Svanito nei boschi sopra Tivoli, le ricerche mai interrotte per ritrovare Romolo De Angelis: l’ultimo disperato contatto col figlio
“Se trovate un bastone, un cappellino o un cellulare, vi preghiamo: chiamate subito il 112 o la redazione di ‘Chi l’ha visto?’”, è l’invito disperato lanciato dai figli di Romolo. Non cercano colpevoli, ma solo di poter dare una degna sepoltura a un padre scomparso senza lasciare tracce.
Il giorno della scomparsa
Romolo, ospite in una clinica di zona, era solito uscire ogni giorno per una passeggiata. Quel pomeriggio di luglio, poco dopo le 15, aveva lasciato la struttura come faceva sempre, indossando pantaloncini, una canottiera beige, un cappello e portando con sé un bastone artigianale con l’impugnatura a forma di animale, forse un serpente.
Era diretto in un punto panoramico che conosceva bene, da dove amava osservare i lanci dei parapendisti. Ma qualcosa è andato storto. Intorno alle 22.30, dopo ore di silenzio e preoccupazione, il figlio Aldo riesce finalmente a mettersi in contatto con lui: “Sono caduto nel bosco, non riesco ad alzarmi”, gli dice Romolo al telefono. Poi, il nulla.
Le ricerche e il silenzio
Da quella telefonata non è più stato possibile rintracciarlo. Il cellulare si è spento e le ricerche, iniziate immediatamente da forze dell’ordine, volontari e vigili del fuoco, si sono rivelate vane. L’area è stata perlustrata per giorni, anche con l’ausilio di droni e cani da ricerca. Ma nessuna traccia. Nessun indizio. Nessun segno del suo passaggio.

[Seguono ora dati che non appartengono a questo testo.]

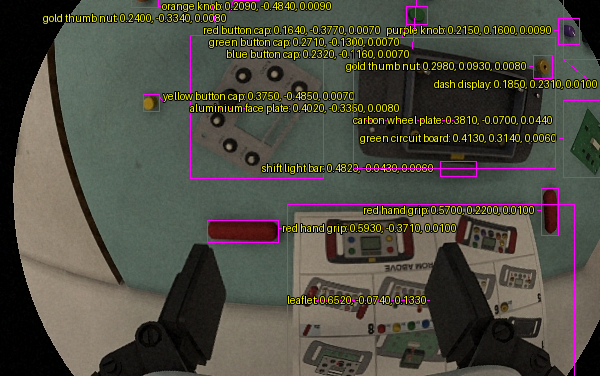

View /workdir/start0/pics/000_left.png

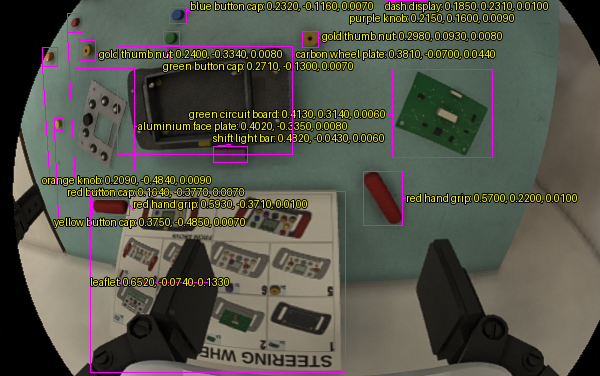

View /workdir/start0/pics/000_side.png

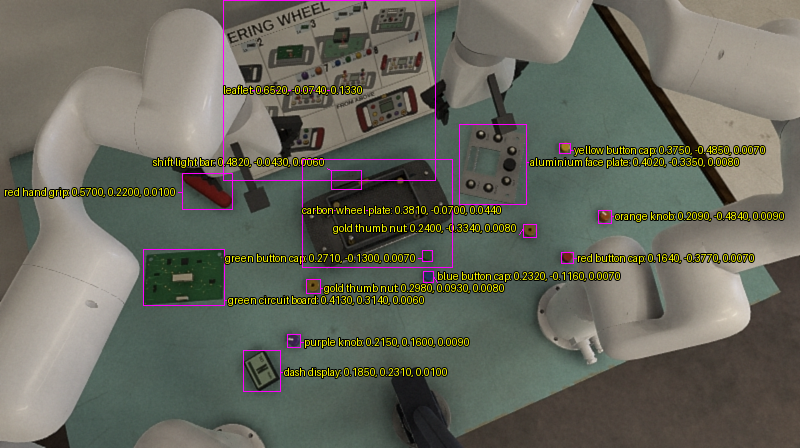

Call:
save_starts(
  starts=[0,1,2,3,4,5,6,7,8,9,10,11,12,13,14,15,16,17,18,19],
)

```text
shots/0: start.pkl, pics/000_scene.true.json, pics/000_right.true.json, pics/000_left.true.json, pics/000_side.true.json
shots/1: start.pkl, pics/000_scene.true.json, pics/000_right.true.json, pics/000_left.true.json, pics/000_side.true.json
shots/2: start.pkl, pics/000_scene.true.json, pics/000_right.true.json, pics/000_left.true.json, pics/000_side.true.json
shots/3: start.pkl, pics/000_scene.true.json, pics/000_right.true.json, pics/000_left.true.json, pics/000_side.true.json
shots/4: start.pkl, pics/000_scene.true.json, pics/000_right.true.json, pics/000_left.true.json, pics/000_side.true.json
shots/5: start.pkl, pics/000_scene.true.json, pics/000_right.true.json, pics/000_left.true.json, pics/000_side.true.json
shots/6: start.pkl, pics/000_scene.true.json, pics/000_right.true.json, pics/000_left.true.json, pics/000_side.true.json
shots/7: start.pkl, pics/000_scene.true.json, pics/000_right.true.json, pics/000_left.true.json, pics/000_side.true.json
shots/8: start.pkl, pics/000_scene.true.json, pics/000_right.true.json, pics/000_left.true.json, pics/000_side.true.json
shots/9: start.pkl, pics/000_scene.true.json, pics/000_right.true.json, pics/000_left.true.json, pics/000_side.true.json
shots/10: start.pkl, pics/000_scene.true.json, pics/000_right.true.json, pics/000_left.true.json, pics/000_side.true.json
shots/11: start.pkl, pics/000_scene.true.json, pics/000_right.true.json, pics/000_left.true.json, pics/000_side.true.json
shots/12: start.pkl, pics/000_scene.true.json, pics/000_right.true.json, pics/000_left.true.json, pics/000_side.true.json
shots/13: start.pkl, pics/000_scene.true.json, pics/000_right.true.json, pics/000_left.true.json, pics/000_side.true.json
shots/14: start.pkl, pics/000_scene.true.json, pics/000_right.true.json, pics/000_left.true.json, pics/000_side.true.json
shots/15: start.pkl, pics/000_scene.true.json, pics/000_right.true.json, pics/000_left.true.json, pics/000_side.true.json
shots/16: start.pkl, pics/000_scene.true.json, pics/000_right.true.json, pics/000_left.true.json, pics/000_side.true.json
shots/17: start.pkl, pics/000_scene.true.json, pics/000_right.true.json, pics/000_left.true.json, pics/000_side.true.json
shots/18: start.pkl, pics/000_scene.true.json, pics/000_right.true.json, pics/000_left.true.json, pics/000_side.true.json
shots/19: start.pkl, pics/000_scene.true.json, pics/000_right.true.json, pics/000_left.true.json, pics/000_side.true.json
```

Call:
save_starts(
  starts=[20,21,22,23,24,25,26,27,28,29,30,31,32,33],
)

I famigliari si sono rivolti anche alla trasmissione ‘Chi l’ha visto?’, ma neppure la visibilità mediatica ha portato a svolte significative.
Un appello
“Ci rivolgiamo a tutti coloro che frequentano il bosco di Monte Ripoli – spiegano i familiari –. Se vi capita di vedere qualcosa di sospetto, anche un piccolo oggetto, segnalatelo. Quel bastone artigianale, in particolare, potrebbe essere un segno riconoscibile. Non vogliamo arrenderci. Vogliamo solo riportare a casa nostro padre.”
Chi chiamare
A distanza di due anni, la speranza è ormai legata alla sensibilità di chi cammina su quei sentieri: un escursionista, un raccoglitore di funghi, un fotografo della natura, chiunque possa imbattersi in un dettaglio che finora è sfuggito.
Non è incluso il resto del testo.